Velho tarado [#37]

- Você ainda me quer, bem?
- Claro que quero.

Não adiantava. Kássia vivia perguntando a mesma coisa ao marido e a resposta era sempre a mesma, e isso a deixava louca. Ele era eloquente, tudo bem, isso ele sempre fora. Mas havia algo mais ali. Kássia sabia quando ele respondia algo com aquela certeza natural e quando respondia só por responder.

Esperou um pouco. Nada. Foi pro banheiro. Ele dizia que a queria mas não se levantava, não a procurava, nem se mexia na cama. Duas camas separadas, uma em cada canto do quarto há mais de dez anos, porque as bexigas não eram mais as mesmas e as visitas ao banheiro na madrugada começaram a irritar. Ligou a luz, olhou no espelho. Talvez se pintasse o cabelo. Aquele grisalho não era nada atraente. Mas o marido mal tinha cabelo, e o que tinha não se preocupava em pentear ou cortar. Por que ela tinha que ficar bonita se ele não fazia o mesmo? Mas era Kássia quem se preocupava, quem queria ser desejada, quem ainda procurava o encanto bruto do homem, mesmo que na velhice. Havia algo criminoso em desejar o que sempre desejara agora que chegara aos 72?

Ficava profundamente irritada com as revistas escondidas embaixo do colchão do marido, que ele comprava quando saía para pagar as contas. Sexy, Playboy, Buttman, todas aquelas mulheres carnudas e de pele lisa, seios avantajados, bundas pronunciadas. Um cabelo liso e brilhante atrás do outro, longe daquele grisalho mirrado que nascia duma cabeça manchada pela idade. Será que nada sobrara das juras de amor da juventude, quando ele lhe tomava pela cintura e dizia que a amava? Se tornara algo cíclico, para ambos. Havia períodos de intenso foco profissional em que deixavam de molho esse aspecto do relacionamento, mas sempre havia um retorno, um porto seguro, o compromisso de reciprocidade. Não mais. Não pelos últimos anos. Teria ele finalmente enjoado, Kássia se perguntava. Voltou pra cama, dormiu, tentou esquecer.

No dia seguinte foi tomar um café na vizinha. Quando chegou em casa o marido estava trancado no banheiro.

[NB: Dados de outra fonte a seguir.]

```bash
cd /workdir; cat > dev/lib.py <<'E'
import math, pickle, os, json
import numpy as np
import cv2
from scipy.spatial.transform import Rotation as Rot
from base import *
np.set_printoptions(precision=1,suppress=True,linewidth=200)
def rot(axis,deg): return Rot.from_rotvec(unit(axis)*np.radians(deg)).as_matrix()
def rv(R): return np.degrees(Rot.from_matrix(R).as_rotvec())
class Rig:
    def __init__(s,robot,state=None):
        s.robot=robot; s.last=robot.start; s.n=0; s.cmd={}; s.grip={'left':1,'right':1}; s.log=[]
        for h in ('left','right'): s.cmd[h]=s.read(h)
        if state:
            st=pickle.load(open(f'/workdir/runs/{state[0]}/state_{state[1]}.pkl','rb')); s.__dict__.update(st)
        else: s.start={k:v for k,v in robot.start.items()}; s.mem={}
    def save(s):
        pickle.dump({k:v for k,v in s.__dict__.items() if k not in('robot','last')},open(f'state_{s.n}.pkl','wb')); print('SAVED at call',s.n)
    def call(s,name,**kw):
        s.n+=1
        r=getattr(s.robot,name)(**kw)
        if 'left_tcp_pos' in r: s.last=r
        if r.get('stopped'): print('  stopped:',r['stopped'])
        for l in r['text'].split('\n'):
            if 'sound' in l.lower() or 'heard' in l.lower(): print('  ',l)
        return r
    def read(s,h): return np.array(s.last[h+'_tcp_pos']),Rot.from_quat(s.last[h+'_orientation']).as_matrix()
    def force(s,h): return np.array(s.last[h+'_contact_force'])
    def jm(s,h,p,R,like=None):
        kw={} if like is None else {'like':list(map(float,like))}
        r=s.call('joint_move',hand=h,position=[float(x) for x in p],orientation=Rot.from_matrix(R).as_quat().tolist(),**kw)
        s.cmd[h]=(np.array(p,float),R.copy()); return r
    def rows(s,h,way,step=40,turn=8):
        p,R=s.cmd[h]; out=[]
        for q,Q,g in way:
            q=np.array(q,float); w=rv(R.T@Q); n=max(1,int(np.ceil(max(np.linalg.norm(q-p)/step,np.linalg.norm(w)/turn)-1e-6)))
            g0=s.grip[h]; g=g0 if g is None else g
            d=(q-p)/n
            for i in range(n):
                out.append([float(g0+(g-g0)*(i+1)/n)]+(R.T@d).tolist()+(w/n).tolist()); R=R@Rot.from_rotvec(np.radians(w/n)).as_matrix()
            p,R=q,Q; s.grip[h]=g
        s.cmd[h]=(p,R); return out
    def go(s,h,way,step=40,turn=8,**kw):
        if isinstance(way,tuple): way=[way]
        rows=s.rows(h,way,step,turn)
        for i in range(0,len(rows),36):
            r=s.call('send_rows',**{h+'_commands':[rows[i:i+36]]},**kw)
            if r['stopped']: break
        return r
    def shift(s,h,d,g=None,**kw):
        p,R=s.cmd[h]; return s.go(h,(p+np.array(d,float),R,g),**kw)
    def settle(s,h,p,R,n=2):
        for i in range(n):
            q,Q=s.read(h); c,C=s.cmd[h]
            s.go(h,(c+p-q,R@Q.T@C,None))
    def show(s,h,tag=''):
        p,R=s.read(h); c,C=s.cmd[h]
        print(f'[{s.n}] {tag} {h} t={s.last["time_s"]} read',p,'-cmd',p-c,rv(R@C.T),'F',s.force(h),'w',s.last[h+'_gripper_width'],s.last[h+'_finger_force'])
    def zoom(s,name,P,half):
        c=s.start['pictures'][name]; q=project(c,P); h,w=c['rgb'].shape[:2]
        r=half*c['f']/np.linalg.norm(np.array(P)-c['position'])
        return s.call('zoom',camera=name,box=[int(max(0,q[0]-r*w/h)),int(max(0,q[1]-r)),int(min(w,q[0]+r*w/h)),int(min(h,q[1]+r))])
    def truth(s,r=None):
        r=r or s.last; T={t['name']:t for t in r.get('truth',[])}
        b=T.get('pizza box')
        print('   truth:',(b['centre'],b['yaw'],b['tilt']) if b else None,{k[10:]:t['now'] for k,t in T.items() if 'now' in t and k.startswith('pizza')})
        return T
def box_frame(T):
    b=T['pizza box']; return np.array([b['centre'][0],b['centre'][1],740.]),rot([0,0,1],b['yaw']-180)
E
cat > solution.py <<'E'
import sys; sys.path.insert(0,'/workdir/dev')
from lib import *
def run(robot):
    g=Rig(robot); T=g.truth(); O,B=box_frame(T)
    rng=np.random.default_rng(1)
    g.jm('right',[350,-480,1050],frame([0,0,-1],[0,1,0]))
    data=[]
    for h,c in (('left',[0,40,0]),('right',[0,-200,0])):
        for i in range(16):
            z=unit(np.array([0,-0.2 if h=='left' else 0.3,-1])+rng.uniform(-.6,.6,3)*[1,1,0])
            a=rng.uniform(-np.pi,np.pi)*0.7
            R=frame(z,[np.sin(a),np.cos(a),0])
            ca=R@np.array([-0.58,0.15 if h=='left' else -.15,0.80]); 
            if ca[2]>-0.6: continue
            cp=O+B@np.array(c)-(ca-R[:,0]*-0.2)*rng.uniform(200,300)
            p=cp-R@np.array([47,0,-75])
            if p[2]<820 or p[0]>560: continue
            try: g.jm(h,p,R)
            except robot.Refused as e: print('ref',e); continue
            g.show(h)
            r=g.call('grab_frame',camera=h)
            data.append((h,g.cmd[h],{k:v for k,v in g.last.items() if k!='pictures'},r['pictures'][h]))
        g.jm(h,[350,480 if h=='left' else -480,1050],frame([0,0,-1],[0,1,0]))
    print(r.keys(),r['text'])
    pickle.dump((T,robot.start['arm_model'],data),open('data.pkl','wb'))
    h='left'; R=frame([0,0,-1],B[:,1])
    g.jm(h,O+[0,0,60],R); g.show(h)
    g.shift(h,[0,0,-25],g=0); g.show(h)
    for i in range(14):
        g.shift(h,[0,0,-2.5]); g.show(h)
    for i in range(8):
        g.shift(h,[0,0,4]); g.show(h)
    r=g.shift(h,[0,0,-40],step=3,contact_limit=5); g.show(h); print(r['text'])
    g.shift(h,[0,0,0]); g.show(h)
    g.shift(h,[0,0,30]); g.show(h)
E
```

Olhou embaixo do colchão. Ele levara as revistas. Bateu na porta mas não houve resposta. Procurou a chave reserva que guardava na despensa. Entrou. Em cima da privada estava uma das revistas abertas. Ela não precisou chegar muito perto para ver que algo se mexia na página. O marido estava lá dentro, um velho caduco e muxibento se esbaldando com o mulherão que estampava a capa. Como entrara ali ela não fazia ideia. Fechou a revista antes que ele percebesse, abriu a tampa da privada e a enfiou no buraco. Deu descarga. Enquanto as páginas molhadas eram tragadas, ouviu um grito aguado, um soluço entrecortado de desespero.